It's been nearly two years since a Senate Subcommittee studying the financial crisis released a report, suggesting the nation's major credit rating agencies — including Standard & Poor's and Moody's Investors Service — were partly to blame for the 2008 financial crisis.

Back in 2011, the Senate Permanent Subcommittee on Investigations reported that "inaccurate triple-A credit ratings" introduced key risk into the financial system and then contributed to the financial meltdown when the ratings giants underwent massive downgrades of the same mortgage-backed securities just months before the financial crisis.

The 2011 Senate Subcommittee report said the massive downgrades made by the credit ratings agencies a few months before the financial meltdown "precipitated the collapse of the residential mortgage backed-securities and CDO secondary markets" since the changes were "unprecedented in number and scope." The report added that "more than any other single event (the downgrades) triggered the beginning of the financial crisis."

If the Wall Street Journal's latest article alleging the Justice Department and state prosecutors are about to file civil charges against S&P over mortgage bond ratings, then it seems the Senate Subcommittee's findings are coming back to life, albeit two years after the Congressional investigators first released those findings.
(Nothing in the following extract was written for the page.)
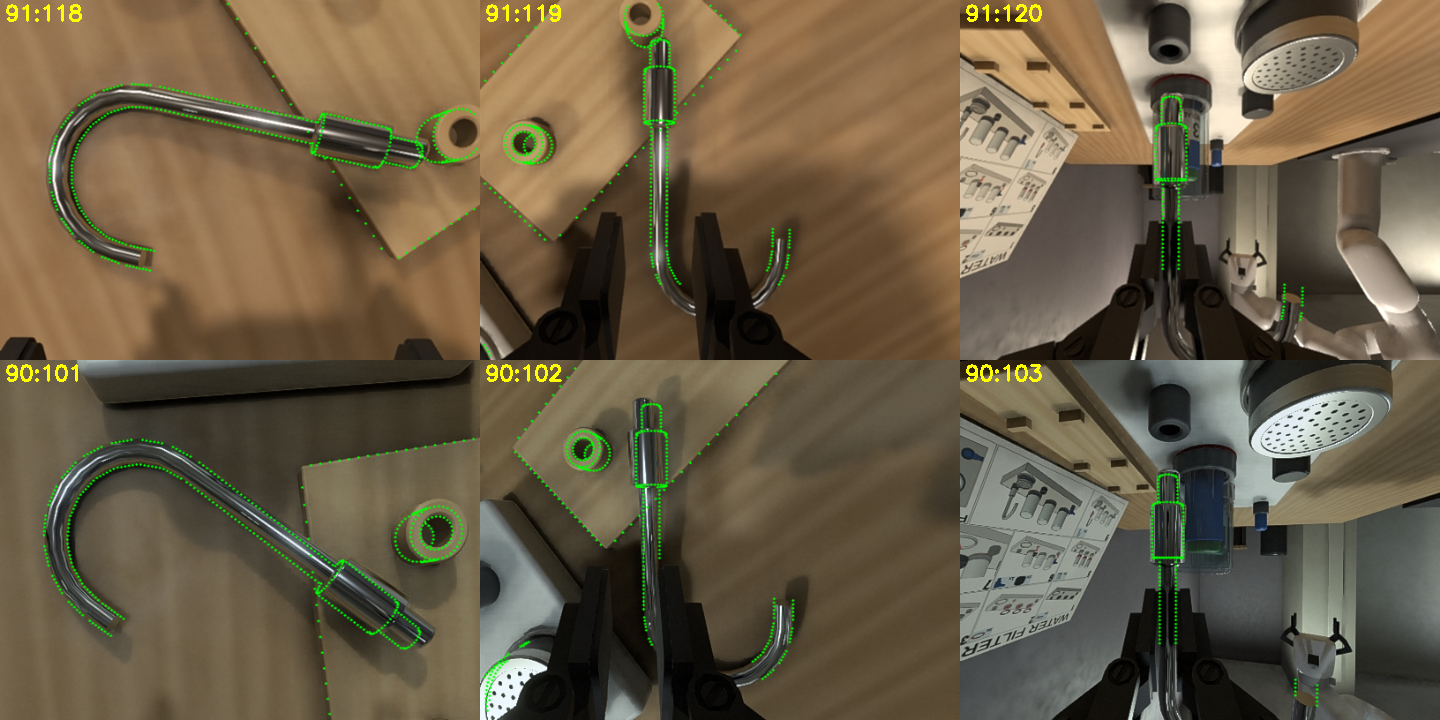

CNBC elaborated on the WSJ report, alleging the lawsuit involves 30 triple-A rated CDOs.

S&P was not available to immediately comment Monday afternoon. But early on, the credit rating agency pushed back against the 2011 report placing blame on the credit rating agencies.

"As we have said many times, we have been disappointed by the performance of our ratings on certain mortgage-related securities," S&P said back in 2011.

"The actions we took to downgrade U.S. RMBS and CDOs in 2007 and 2008 reflected the unprecedented deterioration in credit quality, but were not a cause of it.  We regret that, like many others, we did not foresee the speed and extent of the housing downturn."

What's most interesting about the potential civil charges is that it has been nearly two years since the report came out of the Senate, placing blame on investment banks, rating agencies and other parties tied to mortgage bond issues.

The question is what else in the report will eventually resurface as potential civil charges or parties to a massive settlement? And why just S&P? If Moody's was named in the original Senate report, will additional ratings giants find themselves named in suits filed by the government?

It seems the further we get from the financial crisis, the more we hear about the alleged transgressions of yesterday.